He had never met Jones, but there was only one customer inside, a man in his forties sporting an old-fashioned brush cut, his hair graying on the sides. He was heavily muscled, as evidenced by his black knit shirt straining at the seams. He reminded Dr. John of the Hulk, only shorter.
“Dr. John,” Detective Jones said, extendin
g a hand.
Dr. John took the offered hand and felt the heavy calluses and strength in it.
“Saline County ain’t big but it can boast two things, Doc. It’s home to the smallest post office and the biggest Kentucky Fried Chicken in the United States,” Jones said. “Backwater, USA. But having said that, I’ve got to show you something.”
They ordered their coffee and Jones led Dr.

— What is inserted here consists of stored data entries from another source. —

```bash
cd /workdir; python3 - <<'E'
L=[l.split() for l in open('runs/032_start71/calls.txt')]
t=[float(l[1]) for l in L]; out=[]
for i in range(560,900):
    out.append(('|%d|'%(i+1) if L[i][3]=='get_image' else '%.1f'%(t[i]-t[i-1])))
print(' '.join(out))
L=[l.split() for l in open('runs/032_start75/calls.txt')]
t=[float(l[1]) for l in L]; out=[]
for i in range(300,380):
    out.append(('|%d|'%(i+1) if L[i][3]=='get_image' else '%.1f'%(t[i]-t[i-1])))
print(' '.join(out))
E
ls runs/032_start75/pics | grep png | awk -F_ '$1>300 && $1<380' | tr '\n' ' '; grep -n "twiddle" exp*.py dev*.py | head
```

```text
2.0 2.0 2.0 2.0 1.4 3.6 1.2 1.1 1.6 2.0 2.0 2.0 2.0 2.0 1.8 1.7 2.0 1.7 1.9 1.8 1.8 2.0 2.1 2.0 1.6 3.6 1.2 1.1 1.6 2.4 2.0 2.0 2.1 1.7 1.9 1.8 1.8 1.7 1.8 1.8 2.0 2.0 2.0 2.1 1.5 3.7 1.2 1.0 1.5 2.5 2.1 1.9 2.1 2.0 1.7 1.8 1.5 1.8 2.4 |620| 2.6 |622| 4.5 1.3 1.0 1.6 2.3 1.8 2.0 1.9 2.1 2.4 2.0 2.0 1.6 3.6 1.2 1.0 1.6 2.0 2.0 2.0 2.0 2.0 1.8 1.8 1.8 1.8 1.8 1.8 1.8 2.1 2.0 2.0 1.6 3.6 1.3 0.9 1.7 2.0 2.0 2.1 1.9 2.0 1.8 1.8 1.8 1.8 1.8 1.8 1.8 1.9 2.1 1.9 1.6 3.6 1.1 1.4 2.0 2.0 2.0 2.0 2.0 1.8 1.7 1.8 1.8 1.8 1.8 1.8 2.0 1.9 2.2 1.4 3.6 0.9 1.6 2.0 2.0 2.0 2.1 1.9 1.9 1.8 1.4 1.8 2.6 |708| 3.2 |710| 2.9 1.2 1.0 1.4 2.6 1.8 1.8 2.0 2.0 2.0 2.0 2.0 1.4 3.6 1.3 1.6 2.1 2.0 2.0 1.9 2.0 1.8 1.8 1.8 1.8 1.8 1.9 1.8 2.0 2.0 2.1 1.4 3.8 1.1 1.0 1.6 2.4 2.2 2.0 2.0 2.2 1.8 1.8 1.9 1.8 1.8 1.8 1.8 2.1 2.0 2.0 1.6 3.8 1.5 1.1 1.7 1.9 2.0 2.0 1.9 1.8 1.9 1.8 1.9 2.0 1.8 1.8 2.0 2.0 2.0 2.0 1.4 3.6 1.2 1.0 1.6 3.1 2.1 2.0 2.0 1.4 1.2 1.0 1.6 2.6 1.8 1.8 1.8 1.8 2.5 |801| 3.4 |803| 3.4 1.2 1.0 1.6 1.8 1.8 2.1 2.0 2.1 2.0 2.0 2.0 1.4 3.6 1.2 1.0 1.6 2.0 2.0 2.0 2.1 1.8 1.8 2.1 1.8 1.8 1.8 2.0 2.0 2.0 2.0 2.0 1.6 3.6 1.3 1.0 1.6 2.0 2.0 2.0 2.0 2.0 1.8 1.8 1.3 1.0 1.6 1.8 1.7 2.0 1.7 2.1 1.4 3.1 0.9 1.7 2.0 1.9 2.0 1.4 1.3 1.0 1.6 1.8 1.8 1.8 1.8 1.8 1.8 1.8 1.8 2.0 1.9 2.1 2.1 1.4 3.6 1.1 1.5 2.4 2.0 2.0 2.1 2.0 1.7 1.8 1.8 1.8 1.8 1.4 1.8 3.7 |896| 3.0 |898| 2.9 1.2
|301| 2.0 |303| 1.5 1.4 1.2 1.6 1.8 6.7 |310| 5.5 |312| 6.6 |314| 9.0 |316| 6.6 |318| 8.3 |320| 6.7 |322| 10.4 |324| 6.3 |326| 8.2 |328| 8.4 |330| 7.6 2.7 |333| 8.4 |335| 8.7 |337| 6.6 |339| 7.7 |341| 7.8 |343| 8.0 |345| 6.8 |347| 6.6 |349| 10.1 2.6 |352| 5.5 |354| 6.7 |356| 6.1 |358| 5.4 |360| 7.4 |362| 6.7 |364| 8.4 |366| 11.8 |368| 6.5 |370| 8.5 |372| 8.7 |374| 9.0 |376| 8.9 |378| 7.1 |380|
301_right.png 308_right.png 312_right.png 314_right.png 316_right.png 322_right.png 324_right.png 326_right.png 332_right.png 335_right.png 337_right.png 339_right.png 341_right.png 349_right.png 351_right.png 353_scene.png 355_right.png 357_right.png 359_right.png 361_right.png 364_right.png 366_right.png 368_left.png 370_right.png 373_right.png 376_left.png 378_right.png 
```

John outside. “We can walk from here,” he said, and they hoofed it half a block to a brick building with boarded-up windows and a sign over the door that read FRED’S. Jones had a key to the door and led him inside.
Dr. John checked out the tiny morgue and thought it looked like an old-fashioned meat market, evidenced by the scarred chopping-block table, steel counters and sinks, and the door to a walk-in freezer.
Jones said, “If you’re thinking this looks like an old meat market, you’d be right. The county bought it after Fred went out of business. It’s not state of the art, but it has what we need.”
Jones opened the freezer door and Dr. John’s eyes went wide as the detective brought the items out.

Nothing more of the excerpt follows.